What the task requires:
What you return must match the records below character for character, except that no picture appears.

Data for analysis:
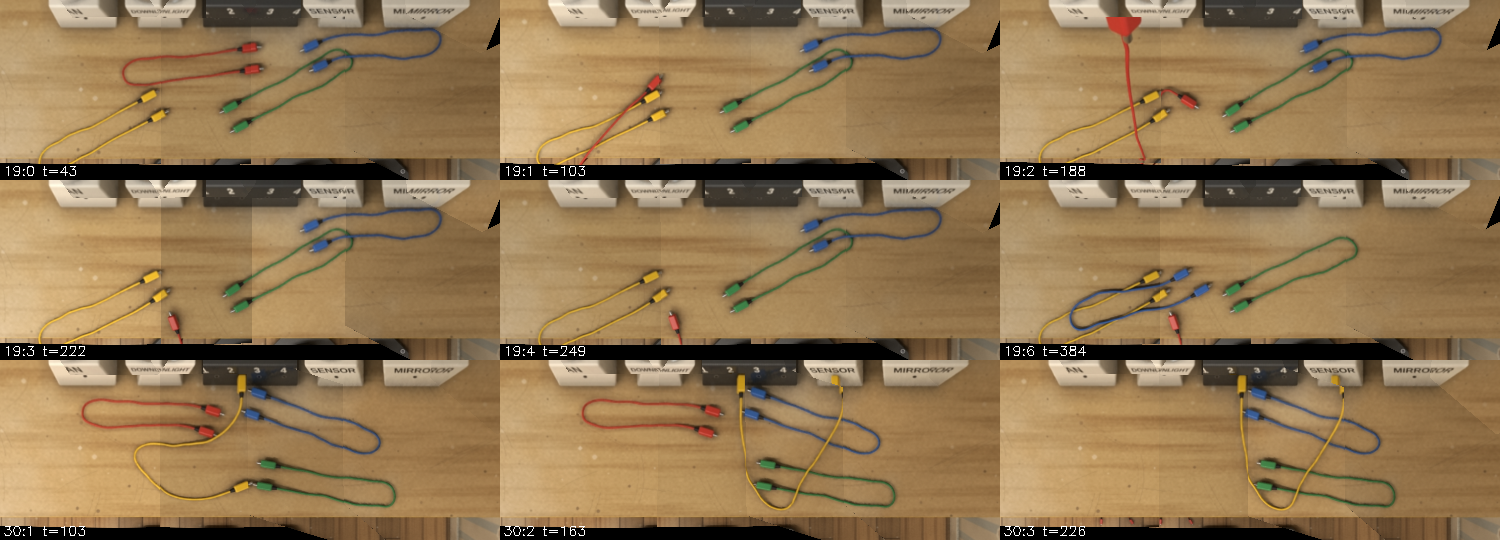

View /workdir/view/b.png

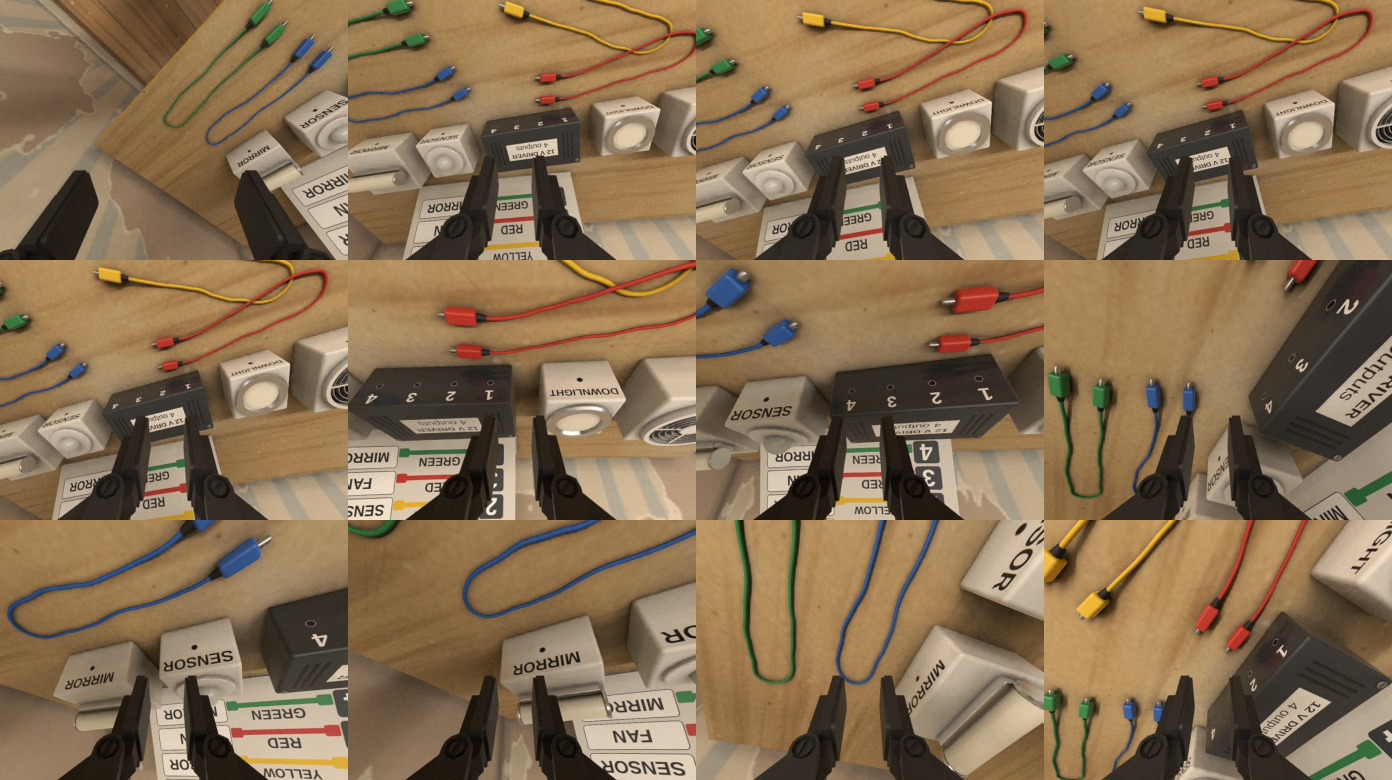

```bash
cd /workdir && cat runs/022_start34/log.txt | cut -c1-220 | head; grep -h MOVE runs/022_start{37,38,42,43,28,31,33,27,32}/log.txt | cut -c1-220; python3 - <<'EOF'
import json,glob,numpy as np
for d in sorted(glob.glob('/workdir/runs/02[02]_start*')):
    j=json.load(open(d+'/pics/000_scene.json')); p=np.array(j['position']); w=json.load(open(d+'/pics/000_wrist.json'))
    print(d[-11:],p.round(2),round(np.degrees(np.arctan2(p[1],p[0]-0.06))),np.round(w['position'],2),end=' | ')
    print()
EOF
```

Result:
View /workdir/view/b.png


```bash
cd /workdir && cat runs/022_start34/log.txt | cut -c1-220 | head; grep -h MOVE runs/022_start{37,38,42,43,28,31,33,27,32}/log.txt | cut -c1-220; python3 - <<'EOF'
import json,glob,numpy as np
for d in sorted(glob.glob('/workdir/runs/02[02]_start*')):
    j=json.load(open(d+'/pics/000_scene.json')); p=np.array(j['position']); w=json.load(open(d+'/pics/000_wrist.json'))
    print(d[-11:],p.round(2),round(np.degrees(np.arctan2(p[1],p[0]-0.06))),np.round(w['position'],2),end=' | ')
    print()
EOF
```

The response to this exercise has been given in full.